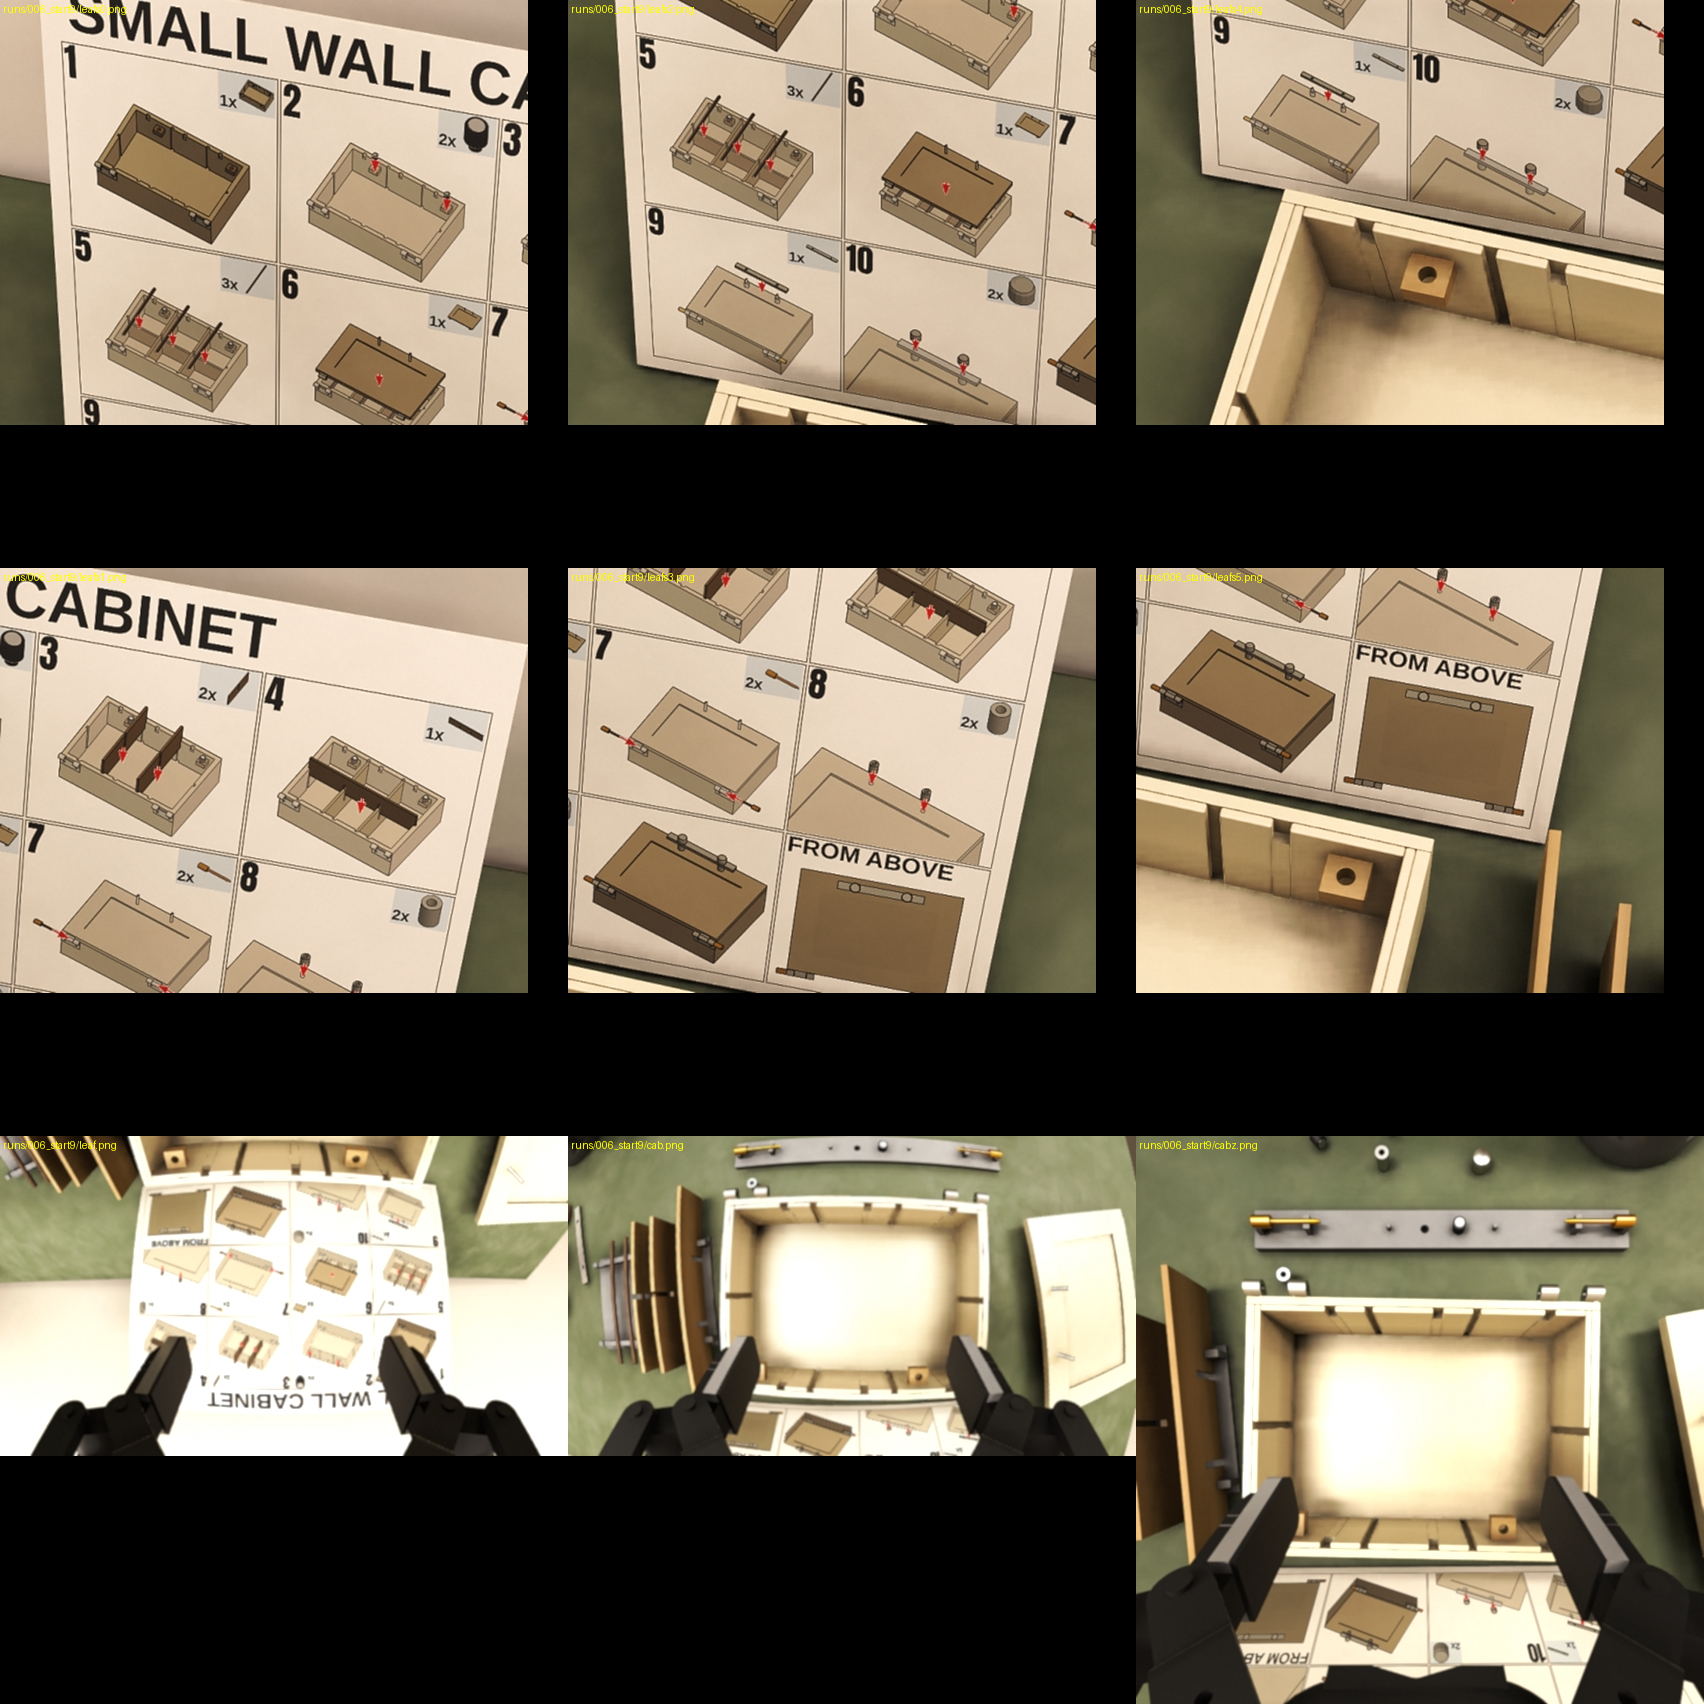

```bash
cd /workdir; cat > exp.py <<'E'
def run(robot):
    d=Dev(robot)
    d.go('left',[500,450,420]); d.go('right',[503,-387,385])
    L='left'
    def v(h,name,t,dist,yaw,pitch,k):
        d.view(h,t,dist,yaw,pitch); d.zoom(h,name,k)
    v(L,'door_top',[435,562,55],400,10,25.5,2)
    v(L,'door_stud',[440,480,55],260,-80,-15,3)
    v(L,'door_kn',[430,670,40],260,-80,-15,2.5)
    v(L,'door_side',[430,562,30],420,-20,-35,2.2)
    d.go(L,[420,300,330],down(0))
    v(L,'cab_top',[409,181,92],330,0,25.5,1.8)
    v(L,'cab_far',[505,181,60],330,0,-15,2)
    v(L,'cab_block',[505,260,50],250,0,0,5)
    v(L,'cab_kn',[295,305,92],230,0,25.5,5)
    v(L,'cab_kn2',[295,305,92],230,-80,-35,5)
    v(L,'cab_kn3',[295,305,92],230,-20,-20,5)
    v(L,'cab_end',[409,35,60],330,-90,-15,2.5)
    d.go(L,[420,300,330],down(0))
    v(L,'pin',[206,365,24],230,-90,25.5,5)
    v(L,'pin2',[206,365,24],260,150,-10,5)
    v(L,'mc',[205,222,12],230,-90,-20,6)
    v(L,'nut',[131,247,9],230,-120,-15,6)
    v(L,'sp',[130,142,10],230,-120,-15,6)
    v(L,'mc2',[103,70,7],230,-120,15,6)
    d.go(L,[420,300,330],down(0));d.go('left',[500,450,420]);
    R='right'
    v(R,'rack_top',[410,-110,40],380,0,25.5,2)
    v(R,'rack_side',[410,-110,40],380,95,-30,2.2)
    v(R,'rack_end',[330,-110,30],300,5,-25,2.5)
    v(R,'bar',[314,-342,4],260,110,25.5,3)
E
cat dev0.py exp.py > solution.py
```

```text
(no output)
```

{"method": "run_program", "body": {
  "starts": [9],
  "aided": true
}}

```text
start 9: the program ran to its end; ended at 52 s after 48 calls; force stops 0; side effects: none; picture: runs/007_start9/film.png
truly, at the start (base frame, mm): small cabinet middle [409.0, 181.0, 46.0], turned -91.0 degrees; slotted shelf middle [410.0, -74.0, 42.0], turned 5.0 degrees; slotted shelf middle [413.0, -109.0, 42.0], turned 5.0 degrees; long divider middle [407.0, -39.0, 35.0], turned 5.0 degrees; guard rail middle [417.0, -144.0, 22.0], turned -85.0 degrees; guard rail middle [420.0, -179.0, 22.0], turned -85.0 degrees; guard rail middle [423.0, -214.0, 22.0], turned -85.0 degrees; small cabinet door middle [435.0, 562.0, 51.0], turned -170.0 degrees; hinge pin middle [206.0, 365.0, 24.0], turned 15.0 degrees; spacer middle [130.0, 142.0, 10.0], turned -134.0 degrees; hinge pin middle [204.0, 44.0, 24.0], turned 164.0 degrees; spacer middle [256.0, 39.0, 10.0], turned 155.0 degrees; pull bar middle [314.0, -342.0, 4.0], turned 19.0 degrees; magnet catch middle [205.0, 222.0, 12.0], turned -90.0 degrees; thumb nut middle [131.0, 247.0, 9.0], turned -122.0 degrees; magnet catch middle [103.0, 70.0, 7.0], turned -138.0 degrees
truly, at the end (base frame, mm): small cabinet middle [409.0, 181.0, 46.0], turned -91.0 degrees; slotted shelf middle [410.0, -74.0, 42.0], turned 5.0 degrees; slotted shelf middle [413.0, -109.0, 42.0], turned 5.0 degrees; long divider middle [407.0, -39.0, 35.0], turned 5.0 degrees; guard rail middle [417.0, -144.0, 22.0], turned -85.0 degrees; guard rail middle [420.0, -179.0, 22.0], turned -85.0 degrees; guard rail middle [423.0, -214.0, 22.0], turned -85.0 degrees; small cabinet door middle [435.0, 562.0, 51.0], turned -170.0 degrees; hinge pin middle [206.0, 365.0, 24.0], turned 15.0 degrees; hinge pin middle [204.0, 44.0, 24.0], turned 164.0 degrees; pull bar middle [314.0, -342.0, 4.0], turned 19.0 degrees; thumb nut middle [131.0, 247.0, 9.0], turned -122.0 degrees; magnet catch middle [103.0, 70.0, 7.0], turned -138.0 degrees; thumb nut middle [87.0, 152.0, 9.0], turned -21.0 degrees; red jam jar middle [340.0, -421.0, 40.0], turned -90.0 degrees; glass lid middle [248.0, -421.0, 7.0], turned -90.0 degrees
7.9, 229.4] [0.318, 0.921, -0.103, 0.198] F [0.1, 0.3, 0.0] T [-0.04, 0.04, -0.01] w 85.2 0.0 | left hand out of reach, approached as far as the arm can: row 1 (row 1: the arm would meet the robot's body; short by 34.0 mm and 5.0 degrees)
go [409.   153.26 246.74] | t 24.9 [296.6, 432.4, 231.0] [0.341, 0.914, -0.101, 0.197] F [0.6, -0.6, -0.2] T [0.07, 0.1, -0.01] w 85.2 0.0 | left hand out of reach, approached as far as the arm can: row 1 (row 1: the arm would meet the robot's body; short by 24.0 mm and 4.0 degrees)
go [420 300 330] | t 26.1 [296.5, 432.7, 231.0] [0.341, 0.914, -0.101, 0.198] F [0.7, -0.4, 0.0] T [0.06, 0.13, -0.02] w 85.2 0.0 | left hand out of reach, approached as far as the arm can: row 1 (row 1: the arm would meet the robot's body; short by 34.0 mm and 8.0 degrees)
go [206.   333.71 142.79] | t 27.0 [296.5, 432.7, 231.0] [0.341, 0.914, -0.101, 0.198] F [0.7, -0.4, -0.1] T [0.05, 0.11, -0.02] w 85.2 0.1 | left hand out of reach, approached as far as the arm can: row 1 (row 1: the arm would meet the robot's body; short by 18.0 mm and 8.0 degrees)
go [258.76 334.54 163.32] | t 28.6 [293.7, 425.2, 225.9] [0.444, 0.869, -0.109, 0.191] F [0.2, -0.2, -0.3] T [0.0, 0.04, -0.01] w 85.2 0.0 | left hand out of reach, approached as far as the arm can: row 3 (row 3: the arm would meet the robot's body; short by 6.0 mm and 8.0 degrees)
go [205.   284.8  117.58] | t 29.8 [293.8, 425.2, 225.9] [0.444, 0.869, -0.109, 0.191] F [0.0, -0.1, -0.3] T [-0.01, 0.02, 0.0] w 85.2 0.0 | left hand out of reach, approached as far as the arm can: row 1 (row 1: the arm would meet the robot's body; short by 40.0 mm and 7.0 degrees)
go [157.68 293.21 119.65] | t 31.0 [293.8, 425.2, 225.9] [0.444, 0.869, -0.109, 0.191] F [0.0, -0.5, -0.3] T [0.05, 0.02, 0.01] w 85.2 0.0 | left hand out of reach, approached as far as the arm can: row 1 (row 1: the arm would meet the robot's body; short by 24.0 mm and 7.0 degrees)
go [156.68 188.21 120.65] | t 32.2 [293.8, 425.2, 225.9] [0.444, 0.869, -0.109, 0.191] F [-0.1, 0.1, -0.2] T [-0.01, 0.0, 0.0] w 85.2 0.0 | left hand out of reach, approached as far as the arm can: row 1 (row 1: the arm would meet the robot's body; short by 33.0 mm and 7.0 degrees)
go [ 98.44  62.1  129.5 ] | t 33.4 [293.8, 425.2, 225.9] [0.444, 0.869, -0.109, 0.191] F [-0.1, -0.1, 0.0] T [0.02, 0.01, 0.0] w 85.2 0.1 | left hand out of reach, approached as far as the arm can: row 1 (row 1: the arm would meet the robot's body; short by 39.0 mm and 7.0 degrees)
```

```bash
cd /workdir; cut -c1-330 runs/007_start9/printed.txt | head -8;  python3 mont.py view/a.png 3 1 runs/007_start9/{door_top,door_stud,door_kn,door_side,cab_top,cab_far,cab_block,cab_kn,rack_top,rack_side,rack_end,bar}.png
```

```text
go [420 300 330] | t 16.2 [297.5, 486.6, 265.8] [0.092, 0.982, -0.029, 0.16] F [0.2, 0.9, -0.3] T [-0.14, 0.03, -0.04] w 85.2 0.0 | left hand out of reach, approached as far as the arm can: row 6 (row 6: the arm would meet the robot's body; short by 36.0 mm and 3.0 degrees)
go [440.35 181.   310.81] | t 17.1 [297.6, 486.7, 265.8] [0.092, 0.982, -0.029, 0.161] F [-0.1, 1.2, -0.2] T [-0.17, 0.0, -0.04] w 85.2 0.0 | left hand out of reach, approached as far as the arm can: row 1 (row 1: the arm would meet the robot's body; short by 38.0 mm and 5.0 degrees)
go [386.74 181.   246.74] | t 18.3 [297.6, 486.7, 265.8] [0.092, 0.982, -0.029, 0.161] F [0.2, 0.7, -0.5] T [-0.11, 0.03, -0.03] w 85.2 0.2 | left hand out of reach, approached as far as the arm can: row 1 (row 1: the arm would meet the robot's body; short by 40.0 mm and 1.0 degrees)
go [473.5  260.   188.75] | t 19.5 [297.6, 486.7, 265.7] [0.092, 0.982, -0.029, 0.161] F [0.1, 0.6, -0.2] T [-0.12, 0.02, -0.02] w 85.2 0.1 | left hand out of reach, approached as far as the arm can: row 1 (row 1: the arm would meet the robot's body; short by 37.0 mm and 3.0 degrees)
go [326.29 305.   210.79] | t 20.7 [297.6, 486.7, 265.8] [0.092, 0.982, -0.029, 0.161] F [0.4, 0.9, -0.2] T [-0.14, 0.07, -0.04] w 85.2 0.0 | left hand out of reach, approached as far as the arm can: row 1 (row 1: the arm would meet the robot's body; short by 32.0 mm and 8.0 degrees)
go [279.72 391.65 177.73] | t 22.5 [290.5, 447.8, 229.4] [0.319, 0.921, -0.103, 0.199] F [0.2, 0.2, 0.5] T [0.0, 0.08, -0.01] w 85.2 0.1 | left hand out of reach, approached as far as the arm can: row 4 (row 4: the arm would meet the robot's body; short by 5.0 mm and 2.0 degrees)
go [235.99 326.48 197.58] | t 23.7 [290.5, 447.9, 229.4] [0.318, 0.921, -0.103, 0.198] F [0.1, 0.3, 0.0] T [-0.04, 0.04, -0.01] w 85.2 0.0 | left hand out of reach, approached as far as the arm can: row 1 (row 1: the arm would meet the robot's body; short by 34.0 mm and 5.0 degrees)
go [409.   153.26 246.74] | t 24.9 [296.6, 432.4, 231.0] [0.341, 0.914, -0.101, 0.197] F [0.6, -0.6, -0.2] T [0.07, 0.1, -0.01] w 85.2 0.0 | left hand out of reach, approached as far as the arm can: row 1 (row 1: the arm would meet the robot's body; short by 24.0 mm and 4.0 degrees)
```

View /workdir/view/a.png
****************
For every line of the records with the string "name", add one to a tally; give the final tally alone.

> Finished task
2